O dia nasceu nublado levando-me a desejar que mais tarde, uma leve chuvinha, chegue como uma bênção para as flores e frutos que me parecem sedentos.
Volto a olhar através da janela e sinto uma vontade imensa em ir lá fora, sentir mais de perto as brisas, na esperança de poder também me refrescar com suas deliciosas aragens.
Qual nada, tudo paradinho, nem uma só folhinha estremece, um só galho dança, parecendo que neste amanhecer, pelo menos por estas bandas de minha adorável Itaparica, a vida ainda repousa.
Penso então, na minha incapacidade em abrir mão de tudo quanto, elegi como ideal, percebendo e vivenciando na carne, a solidão por não ceder as investidas sorrateiras que presentes a cada momento, são incansáveis, tentando minar a construção de minhas condutas éticas que me foram árduas, conservar até o momento.

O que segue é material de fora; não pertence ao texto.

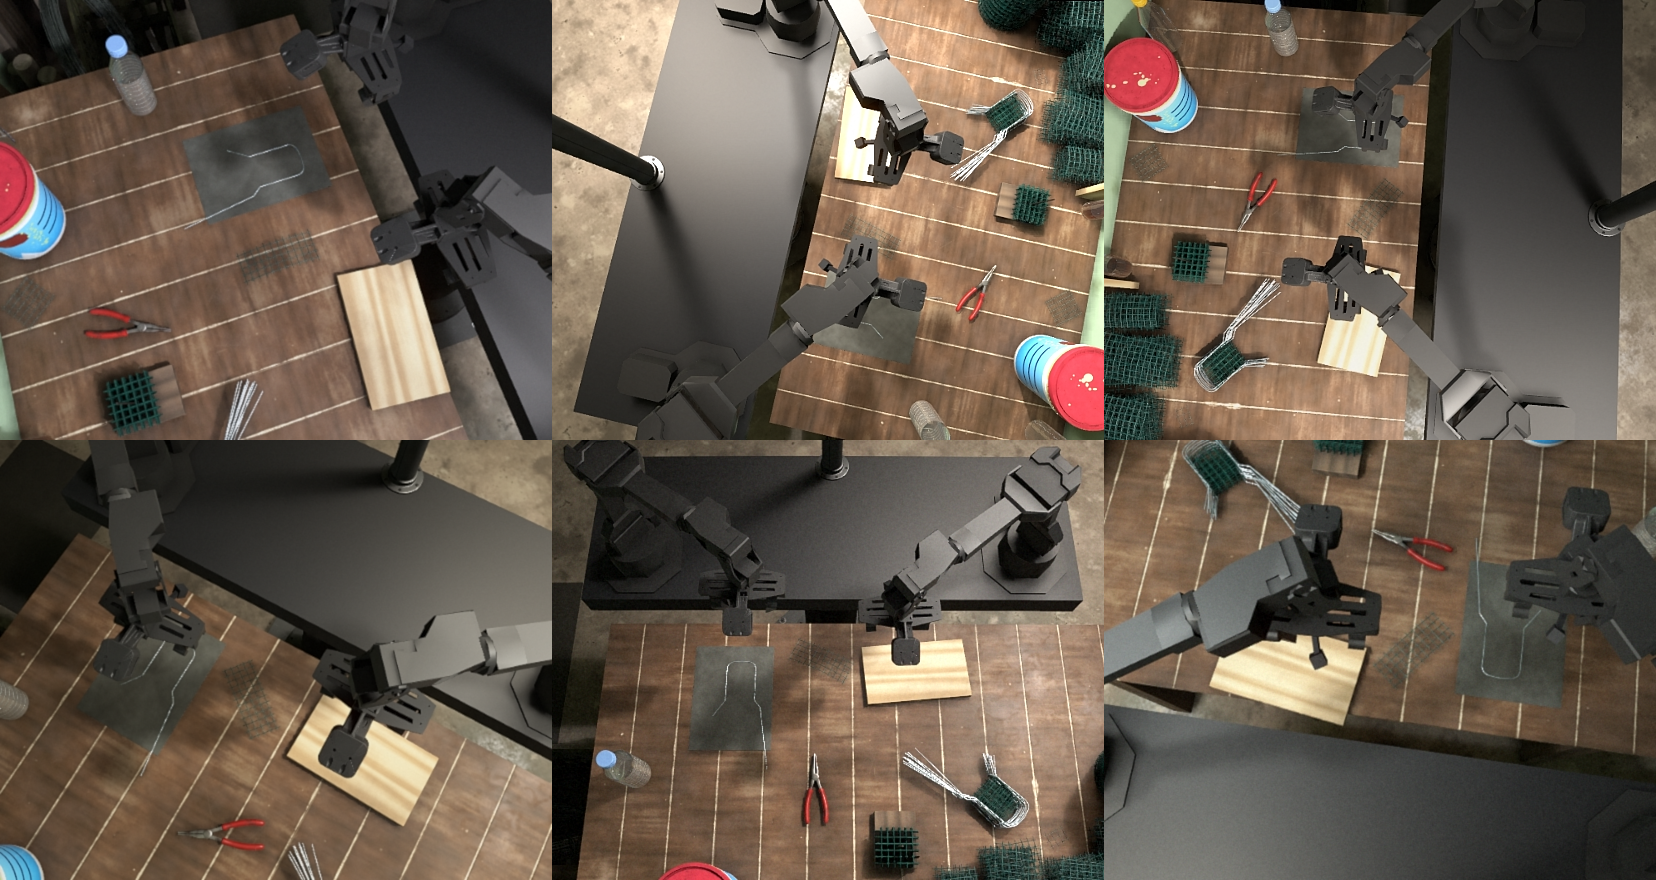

Percebo de forma impiedosa, o quanto a cada dia, esta minha resistência tem me custado em perdas de todos os níveis e ainda assim, permaneço inabalavelmente mais forte e consequentemente mais segura, lamentando sinceramente que o simples fato de não ceder, seja no que for que contrarie um certo senso comum, cada vez mais forte e assustadoramente apodrecido, afaste pessoas queridas, que como mangas carnudas e gostosas eu tenha me acostumado a degustar.
Questiono-me quanto, ao fato de estar errada, afinal, parece-me que tudo mudou, menos eu ou será que fui eu que lentamente, temi as mudanças e fechei-me nos redutos de minhas convicções, não abrindo espaço para também surfar nas águas de um sistema, totalmente poluído com os dejetos das inconsequentes vaidades?
Indago se também eu não gostaria de poder usufruir das benécias, velhas conhecidas e degustadas que as hipocrisias travestidas de progresso evolutivo, modernismo e o escambau oferecem e é claro, que preciso admitir que sim, mas também não me permito esquecer, o quanto me senti violentada, quando, em certa ocasião de minha vida, cedi aos encantos do “não estou nem aí.”
Eu sempre estive aí, porque minha consciência foi moldada para sê-lo e violentar a minha natureza, com certeza é um preço muito alto que não tenho como pagar, que não seja, adoecendo meu corpo e alma, colocando ansiedade em minha mente e destruindo a capacidade de sentir e vivenciar a vida em absoluta harmonia.
Portanto, ser fiel a mim é o único bem que possuo, garantindo-me a régua e o compasso que medem e resguardam o espaço de blindagem sem o qual, não posso me sentir existindo com qualidade.
E existir podendo sentir a vida em toda a sua completude, não é a lógica sustentadora da coerência do homem consigo e com o tudo mais?
Peço que me perdoem por ser esta pessoa ranheta, andando na contramão, só para aguar as flores que sistematicamente, estão sendo esquecidas pelos caminhos aparentemente corretos que estimulam a violência, através da manutenção da fome, da ignorância e da miséria de todos os níveis, num “não estou nem aí”, cada vez mais poderosamente destruidor de tudo quanto é belo, nobre e justo.